Diplomatie, La Marina BJ – Longtemps traité depuis des ambassades à compétence régionale, le Bénin accède enfin au rang de priorité diplomatique assumée : le Grand-Duché y envoie pour la première fois une ambassadrice résidente. Avec la nomination de Laure Huberty, Luxembourg-Ville acte un virage stratégique où l’expertise logistique et le pragmatisme financier priment sur l’aide au développement classique.
L’image a tout d’une formalité protocolaire. Son Excellence Mme Laure Huberty, ambassadrice du Grand-Duché de Luxembourg, remet les copies figurées de ses lettres de créance à Olushegun Adjadi Bakari, le patron de la diplomatie béninoise. Sauf que cette poignée de main marque une première historique : le Luxembourg a désormais une ambassadrice résidente à Cotonou. Une relation qui s’est construite par étapes : signature de l’Accord général de coopération en décembre 2022, ouverture de l’ambassade en septembre 2023, et aujourd’hui, l’élévation au plus haut rang diplomatique. Pour l’exécutif béninois, c’est la validation d’une stratégie d’attractivité visant des partenaires européens non conventionnels mais financièrement robustes.
Le business au cœur de la mallette diplomatique
Derrière le dernier geste diplomatique, les chiffres témoignent d’une montée en puissance. La feuille de route 2022–2026 affiche un budget indicatif de 62 millions d’euros. Ce triptyque de coopération, formation professionnelle, finance inclusive et digitalisation, épouse point par point les domaines d’excellence du Grand-Duché.

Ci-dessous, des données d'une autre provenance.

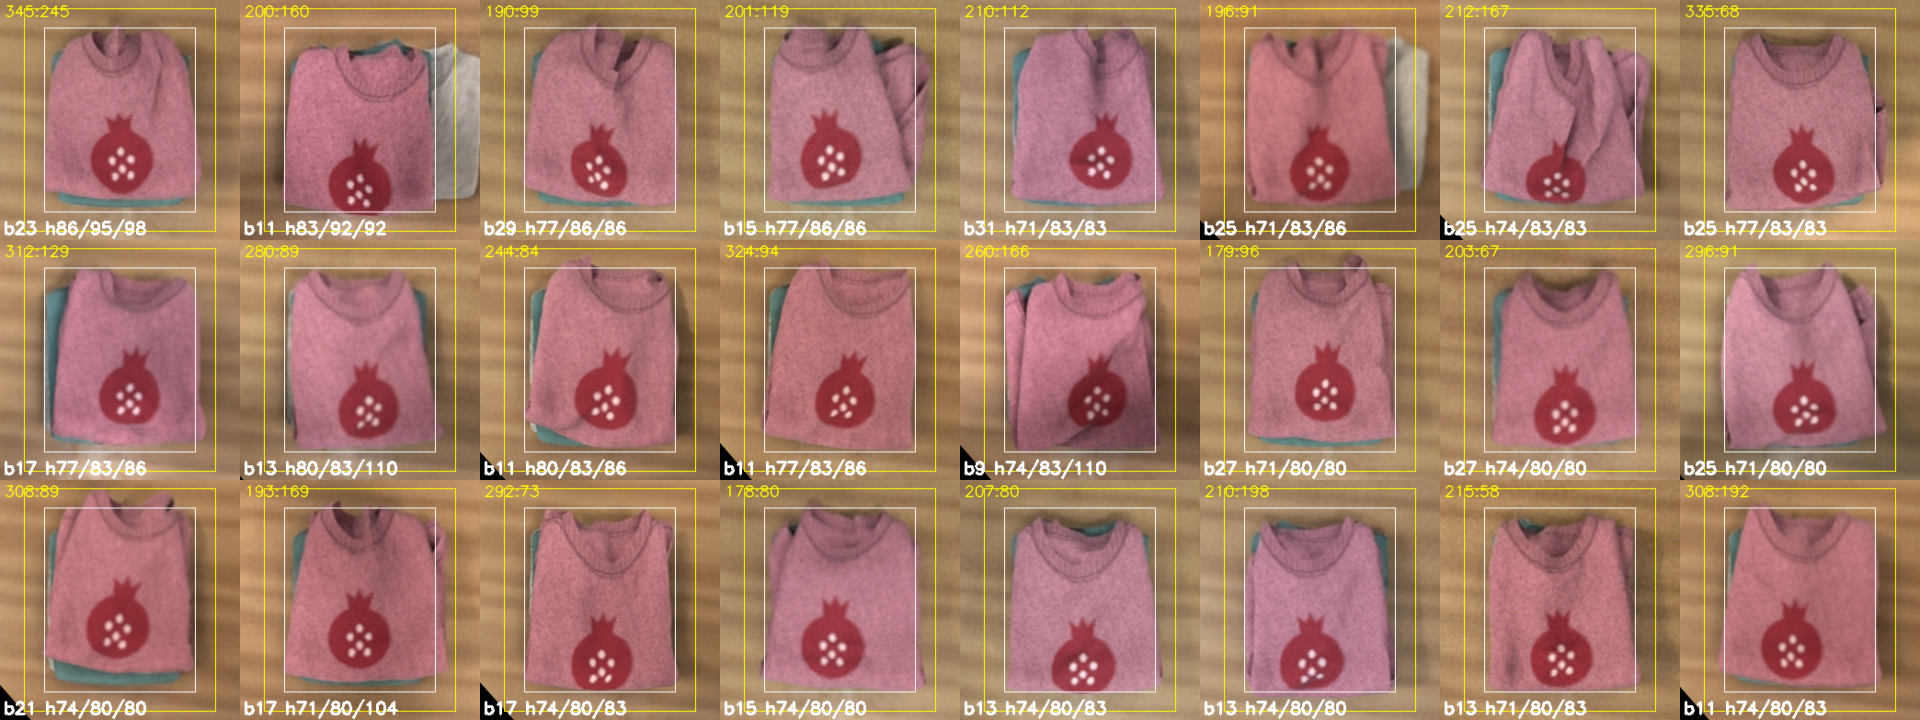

Lors de la 2e Commission de partenariat tenue en mai 2025 à Luxembourg-Ville, une rallonge budgétaire de 11,66 millions d’euros a été actée pour l’école béninoise des métiers du tourisme et de l’hôtellerie, en partenariat avec l’École d’hôtellerie et de tourisme du Luxembourg (EHTL). Mais l’enjeu dépasse le cadre social. Avec plus de 6 100 milliards d’euros d’actifs nets gérés par ses fonds d’investissement fin 2025, le Luxembourg cherche au Bénin un terrain d’application pour ses outils de finance innovante. Le programme FININOV (BEN/005), lancé officiellement en mars 2025, illustre cette ambition : transformer la microfinance béninoise par la digitalisation pour atteindre un taux d’inclusion financière de 85 % d’ici fin 2026.
Le Port de Cotonou, le juge de paix
C’est sur les quais que se joue également la crédibilité de cet axe. En visitant le Port Autonome de Cotonou (PAC) dès sa prise de fonction, Laure Huberty a ciblé le nerf de la guerre. Le Luxembourg apporte son expertise pour la création d’un centre de formation aux métiers portuaires et logistiques, un projet crucial alors que le PAC entre dans une phase décisive de sa modernisation.
Le timing est chirurgical. Après une année 2023 marquée par les chocs régionaux, le Port de Cotonou affiche une résilience remarquée. Dans les derniers rapports de performance (CPPI), le port se distingue par une progression fulgurante de sa fluidité opérationnelle, dépassant certains de ses voisins immédiats. Pour le Luxembourg, pays siège de géants mondiaux du fret et de la logistique (comme Cargolux ou le groupe Vervaeke), investir dans le capital humain portuaire de Cotonou est un calcul tactique : sécuriser et optimiser les corridors logistiques vers l’hinterland.
Ce rapprochement illustre une tendance de fond : le Luxembourg intensifie sa présence auprès des États côtiers du Golfe de Guinée pour appuyer les efforts de stabilisation régionale. Pour un État comme le Grand-Duché, dépourvu de passé colonial dans la région, c’est une opportunité rare de bâtir une relation neuve, exempte des ambiguïtés historiques. Désormais dotés d’une ligne directe, Cotonou et Luxembourg passent de l’observation à l’exécution. Laure Huberty n’est pas seulement une cheffe de mission ; elle est le visage d’une diplomatie luxembourgeoise qui a choisi le Bénin pour affirmer ses ambitions africaines.